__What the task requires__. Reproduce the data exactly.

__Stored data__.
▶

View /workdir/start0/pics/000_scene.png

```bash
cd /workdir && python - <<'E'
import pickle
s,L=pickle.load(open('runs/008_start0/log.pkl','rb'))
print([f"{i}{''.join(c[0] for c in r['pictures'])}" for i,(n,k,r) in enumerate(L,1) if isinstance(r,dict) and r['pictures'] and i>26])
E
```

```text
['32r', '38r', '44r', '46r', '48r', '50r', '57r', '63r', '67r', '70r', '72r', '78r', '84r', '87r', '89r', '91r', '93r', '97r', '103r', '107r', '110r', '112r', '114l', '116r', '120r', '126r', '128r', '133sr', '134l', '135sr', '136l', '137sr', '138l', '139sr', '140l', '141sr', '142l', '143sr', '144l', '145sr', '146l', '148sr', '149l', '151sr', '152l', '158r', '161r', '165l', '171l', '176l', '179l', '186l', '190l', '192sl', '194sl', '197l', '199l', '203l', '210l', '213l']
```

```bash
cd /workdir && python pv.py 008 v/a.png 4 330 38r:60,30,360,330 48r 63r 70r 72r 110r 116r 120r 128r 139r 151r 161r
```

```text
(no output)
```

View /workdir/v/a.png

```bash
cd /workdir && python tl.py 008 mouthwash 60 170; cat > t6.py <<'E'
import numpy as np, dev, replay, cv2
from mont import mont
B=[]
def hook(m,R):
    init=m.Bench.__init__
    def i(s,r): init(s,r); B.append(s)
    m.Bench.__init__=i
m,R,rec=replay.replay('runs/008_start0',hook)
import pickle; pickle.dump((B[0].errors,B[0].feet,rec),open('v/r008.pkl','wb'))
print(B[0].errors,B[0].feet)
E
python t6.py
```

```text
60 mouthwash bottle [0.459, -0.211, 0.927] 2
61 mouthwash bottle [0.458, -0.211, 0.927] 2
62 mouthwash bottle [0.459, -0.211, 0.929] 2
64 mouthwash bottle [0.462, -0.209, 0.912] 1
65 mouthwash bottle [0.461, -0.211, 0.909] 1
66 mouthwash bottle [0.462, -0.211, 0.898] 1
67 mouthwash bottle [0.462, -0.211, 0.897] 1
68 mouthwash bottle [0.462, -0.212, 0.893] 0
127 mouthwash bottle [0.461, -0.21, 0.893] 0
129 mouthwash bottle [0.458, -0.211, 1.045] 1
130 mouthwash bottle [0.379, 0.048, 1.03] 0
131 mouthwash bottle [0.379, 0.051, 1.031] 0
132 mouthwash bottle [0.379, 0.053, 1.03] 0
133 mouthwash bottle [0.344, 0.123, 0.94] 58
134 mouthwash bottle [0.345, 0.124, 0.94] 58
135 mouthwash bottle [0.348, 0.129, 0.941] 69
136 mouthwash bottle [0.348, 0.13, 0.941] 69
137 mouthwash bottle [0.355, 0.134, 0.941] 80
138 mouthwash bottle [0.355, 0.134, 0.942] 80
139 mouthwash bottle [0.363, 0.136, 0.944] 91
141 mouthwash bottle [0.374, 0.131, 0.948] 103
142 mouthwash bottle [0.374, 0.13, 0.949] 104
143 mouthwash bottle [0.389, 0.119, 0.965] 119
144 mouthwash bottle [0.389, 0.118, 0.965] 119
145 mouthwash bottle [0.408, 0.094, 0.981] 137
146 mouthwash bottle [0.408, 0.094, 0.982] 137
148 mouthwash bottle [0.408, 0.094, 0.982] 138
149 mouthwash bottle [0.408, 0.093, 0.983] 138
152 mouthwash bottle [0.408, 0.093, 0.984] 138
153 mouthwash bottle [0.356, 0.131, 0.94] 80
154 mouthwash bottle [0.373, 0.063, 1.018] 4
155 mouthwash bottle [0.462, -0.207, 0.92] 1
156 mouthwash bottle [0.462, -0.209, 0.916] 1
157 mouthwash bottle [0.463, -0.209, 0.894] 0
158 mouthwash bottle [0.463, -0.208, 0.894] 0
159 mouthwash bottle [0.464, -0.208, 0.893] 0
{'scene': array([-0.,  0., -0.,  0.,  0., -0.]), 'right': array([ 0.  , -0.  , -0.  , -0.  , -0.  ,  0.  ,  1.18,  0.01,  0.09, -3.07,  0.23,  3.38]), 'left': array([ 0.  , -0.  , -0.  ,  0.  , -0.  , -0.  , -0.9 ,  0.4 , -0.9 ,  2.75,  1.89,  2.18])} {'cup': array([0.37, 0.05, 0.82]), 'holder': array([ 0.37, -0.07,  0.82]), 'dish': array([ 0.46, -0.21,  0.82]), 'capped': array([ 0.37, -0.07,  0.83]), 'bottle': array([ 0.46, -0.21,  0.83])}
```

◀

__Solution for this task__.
View /workdir/start0/pics/000_scene.png

```bash
cd /workdir && python - <<'E'
import pickle
s,L=pickle.load(open('runs/008_start0/log.pkl','rb'))
print([f"{i}{''.join(c[0] for c in r['pictures'])}" for i,(n,k,r) in enumerate(L,1) if isinstance(r,dict) and r['pictures'] and i>26])
E
```

```text
['32r', '38r', '44r', '46r', '48r', '50r', '57r', '63r', '67r', '70r', '72r', '78r', '84r', '87r', '89r', '91r', '93r', '97r', '103r', '107r', '110r', '112r', '114l', '116r', '120r', '126r', '128r', '133sr', '134l', '135sr', '136l', '137sr', '138l', '139sr', '140l', '141sr', '142l', '143sr', '144l', '145sr', '146l', '148sr', '149l', '151sr', '152l', '158r', '161r', '165l', '171l', '176l', '179l', '186l', '190l', '192sl', '194sl', '197l', '199l', '203l', '210l', '213l']
```

```bash
cd /workdir && python pv.py 008 v/a.png 4 330 38r:60,30,360,330 48r 63r 70r 72r 110r 116r 120r 128r 139r 151r 161r
```

```text
(no output)
```

View /workdir/v/a.png

```bash
cd /workdir && python tl.py 008 mouthwash 60 170; cat > t6.py <<'E'
import numpy as np, dev, replay, cv2
from mont import mont
B=[]
def hook(m,R):
    init=m.Bench.__init__
    def i(s,r): init(s,r); B.append(s)
    m.Bench.__init__=i
m,R,rec=replay.replay('runs/008_start0',hook)
import pickle; pickle.dump((B[0].errors,B[0].feet,rec),open('v/r008.pkl','wb'))
print(B[0].errors,B[0].feet)
E
python t6.py
```

```text
60 mouthwash bottle [0.459, -0.211, 0.927] 2
61 mouthwash bottle [0.458, -0.211, 0.927] 2
62 mouthwash bottle [0.459, -0.211, 0.929] 2
64 mouthwash bottle [0.462, -0.209, 0.912] 1
65 mouthwash bottle [0.461, -0.211, 0.909] 1
66 mouthwash bottle [0.462, -0.211, 0.898] 1
67 mouthwash bottle [0.462, -0.211, 0.897] 1
68 mouthwash bottle [0.462, -0.212, 0.893] 0
127 mouthwash bottle [0.461, -0.21, 0.893] 0
129 mouthwash bottle [0.458, -0.211, 1.045] 1
130 mouthwash bottle [0.379, 0.048, 1.03] 0
131 mouthwash bottle [0.379, 0.051, 1.031] 0
132 mouthwash bottle [0.379, 0.053, 1.03] 0
133 mouthwash bottle [0.344, 0.123, 0.94] 58
134 mouthwash bottle [0.345, 0.124, 0.94] 58
135 mouthwash bottle [0.348, 0.129, 0.941] 69
136 mouthwash bottle [0.348, 0.13, 0.941] 69
137 mouthwash bottle [0.355, 0.134, 0.941] 80
138 mouthwash bottle [0.355, 0.134, 0.942] 80
139 mouthwash bottle [0.363, 0.136, 0.944] 91
141 mouthwash bottle [0.374, 0.131, 0.948] 103
142 mouthwash bottle [0.374, 0.13, 0.949] 104
143 mouthwash bottle [0.389, 0.119, 0.965] 119
144 mouthwash bottle [0.389, 0.118, 0.965] 119
145 mouthwash bottle [0.408, 0.094, 0.981] 137
146 mouthwash bottle [0.408, 0.094, 0.982] 137
148 mouthwash bottle [0.408, 0.094, 0.982] 138
149 mouthwash bottle [0.408, 0.093, 0.983] 138
152 mouthwash bottle [0.408, 0.093, 0.984] 138
153 mouthwash bottle [0.356, 0.131, 0.94] 80
154 mouthwash bottle [0.373, 0.063, 1.018] 4
155 mouthwash bottle [0.462, -0.207, 0.92] 1
156 mouthwash bottle [0.462, -0.209, 0.916] 1
157 mouthwash bottle [0.463, -0.209, 0.894] 0
158 mouthwash bottle [0.463, -0.208, 0.894] 0
159 mouthwash bottle [0.464, -0.208, 0.893] 0
{'scene': array([-0.,  0., -0.,  0.,  0., -0.]), 'right': array([ 0.  , -0.  , -0.  , -0.  , -0.  ,  0.  ,  1.18,  0.01,  0.09, -3.07,  0.23,  3.38]), 'left': array([ 0.  , -0.  , -0.  ,  0.  , -0.  , -0.  , -0.9 ,  0.4 , -0.9 ,  2.75,  1.89,  2.18])} {'cup': array([0.37, 0.05, 0.82]), 'holder': array([ 0.37, -0.07,  0.82]), 'dish': array([ 0.46, -0.21,  0.82]), 'capped': array([ 0.37, -0.07,  0.83]), 'bottle': array([ 0.46, -0.21,  0.83])}
```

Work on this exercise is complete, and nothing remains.